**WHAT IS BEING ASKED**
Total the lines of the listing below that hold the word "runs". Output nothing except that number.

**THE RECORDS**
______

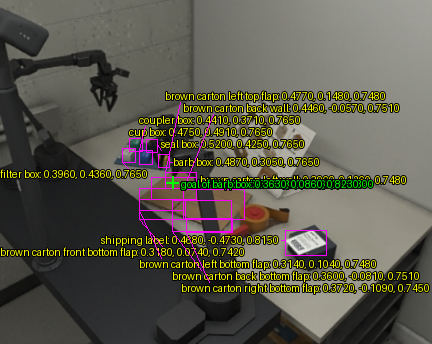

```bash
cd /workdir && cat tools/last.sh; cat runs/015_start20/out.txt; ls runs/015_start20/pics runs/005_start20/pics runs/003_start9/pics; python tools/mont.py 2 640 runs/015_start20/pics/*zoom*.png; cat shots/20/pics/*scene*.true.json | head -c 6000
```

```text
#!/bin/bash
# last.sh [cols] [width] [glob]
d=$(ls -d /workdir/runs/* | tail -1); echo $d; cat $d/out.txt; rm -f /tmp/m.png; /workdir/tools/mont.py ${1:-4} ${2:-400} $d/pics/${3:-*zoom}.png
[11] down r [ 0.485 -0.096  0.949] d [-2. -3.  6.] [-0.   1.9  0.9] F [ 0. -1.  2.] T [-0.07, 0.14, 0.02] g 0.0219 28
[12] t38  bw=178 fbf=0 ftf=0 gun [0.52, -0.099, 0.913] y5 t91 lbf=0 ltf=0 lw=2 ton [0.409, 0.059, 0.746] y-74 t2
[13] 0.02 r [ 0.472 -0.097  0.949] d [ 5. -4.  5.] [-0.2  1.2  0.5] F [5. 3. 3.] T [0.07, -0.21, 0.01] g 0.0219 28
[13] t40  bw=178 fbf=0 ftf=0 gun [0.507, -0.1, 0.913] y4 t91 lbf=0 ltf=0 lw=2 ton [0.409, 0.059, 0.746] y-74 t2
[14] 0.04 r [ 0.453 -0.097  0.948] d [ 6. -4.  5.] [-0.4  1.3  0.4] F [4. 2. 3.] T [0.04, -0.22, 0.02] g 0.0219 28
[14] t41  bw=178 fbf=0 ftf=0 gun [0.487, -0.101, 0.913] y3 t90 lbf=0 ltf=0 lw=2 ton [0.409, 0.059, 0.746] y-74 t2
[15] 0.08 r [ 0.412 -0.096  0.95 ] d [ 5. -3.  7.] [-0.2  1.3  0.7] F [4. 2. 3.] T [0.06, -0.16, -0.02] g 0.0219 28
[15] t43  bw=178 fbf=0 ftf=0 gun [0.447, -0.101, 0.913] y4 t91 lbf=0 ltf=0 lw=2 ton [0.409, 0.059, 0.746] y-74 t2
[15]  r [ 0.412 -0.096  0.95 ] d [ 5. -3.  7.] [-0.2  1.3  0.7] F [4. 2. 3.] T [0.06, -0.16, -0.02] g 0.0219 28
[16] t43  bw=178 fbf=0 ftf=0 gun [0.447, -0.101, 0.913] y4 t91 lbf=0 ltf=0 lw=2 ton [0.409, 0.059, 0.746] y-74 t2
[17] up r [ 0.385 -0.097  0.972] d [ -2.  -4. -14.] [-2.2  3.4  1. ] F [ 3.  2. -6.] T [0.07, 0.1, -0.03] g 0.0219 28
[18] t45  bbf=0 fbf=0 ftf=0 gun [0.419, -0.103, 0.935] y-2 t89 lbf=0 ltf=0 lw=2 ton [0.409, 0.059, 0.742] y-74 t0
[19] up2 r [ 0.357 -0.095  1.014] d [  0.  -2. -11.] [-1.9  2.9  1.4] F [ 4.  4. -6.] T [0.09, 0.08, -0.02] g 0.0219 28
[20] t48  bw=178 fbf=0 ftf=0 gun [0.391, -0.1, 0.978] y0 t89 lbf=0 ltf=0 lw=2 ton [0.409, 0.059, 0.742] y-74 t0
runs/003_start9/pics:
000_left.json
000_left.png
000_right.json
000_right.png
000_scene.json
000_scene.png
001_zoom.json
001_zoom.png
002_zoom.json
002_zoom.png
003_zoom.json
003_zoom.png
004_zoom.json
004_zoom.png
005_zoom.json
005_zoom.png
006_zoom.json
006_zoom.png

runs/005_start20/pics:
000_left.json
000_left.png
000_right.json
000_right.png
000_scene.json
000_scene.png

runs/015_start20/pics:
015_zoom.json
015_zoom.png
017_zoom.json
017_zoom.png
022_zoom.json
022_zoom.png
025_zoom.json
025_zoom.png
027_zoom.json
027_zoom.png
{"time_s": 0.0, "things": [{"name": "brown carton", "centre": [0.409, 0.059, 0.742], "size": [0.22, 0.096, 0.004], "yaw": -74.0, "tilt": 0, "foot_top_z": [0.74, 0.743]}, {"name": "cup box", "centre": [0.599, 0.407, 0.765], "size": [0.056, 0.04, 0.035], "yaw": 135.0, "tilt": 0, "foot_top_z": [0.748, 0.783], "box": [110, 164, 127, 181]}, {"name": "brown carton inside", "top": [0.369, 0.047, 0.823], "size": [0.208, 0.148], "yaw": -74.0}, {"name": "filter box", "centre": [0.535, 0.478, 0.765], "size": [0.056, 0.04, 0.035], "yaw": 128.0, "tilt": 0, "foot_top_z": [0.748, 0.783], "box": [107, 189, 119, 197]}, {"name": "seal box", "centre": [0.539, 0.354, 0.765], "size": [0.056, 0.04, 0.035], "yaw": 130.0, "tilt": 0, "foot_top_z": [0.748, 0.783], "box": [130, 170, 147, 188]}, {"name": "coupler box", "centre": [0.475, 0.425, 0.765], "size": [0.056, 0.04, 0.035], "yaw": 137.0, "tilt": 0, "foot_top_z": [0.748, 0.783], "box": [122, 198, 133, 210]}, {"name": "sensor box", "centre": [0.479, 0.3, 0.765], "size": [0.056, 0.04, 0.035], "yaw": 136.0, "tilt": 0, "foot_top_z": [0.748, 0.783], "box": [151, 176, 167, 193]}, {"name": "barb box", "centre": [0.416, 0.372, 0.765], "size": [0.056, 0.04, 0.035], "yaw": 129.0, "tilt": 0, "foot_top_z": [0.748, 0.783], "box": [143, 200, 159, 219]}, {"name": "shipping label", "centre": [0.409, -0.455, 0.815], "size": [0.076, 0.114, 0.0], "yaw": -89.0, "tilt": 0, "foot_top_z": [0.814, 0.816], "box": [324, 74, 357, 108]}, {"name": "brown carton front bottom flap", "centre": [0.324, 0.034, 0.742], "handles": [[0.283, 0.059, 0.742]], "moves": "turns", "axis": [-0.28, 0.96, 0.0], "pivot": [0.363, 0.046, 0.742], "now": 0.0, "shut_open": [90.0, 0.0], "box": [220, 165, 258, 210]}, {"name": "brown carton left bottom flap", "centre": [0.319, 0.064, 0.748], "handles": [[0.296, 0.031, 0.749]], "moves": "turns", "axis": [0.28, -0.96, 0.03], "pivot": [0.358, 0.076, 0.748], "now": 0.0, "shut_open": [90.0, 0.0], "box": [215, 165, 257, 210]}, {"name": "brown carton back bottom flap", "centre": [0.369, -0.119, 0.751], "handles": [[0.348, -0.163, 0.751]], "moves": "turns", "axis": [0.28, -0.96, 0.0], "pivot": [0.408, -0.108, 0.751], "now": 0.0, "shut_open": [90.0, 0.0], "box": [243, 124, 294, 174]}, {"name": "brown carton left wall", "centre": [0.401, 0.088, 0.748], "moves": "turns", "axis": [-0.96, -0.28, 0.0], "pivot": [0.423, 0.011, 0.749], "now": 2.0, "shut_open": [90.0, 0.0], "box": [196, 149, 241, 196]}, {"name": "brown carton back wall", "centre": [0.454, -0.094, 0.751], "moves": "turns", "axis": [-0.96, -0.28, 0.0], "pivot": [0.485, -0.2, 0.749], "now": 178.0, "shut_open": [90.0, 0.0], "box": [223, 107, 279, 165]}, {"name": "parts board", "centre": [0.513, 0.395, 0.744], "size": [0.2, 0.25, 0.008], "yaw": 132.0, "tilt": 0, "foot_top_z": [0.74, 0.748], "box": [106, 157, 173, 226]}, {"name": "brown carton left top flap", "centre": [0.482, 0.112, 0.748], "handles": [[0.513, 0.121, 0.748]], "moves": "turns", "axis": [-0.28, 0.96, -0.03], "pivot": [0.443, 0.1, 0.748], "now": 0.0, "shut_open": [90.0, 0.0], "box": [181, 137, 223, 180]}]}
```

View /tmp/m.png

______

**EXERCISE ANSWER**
5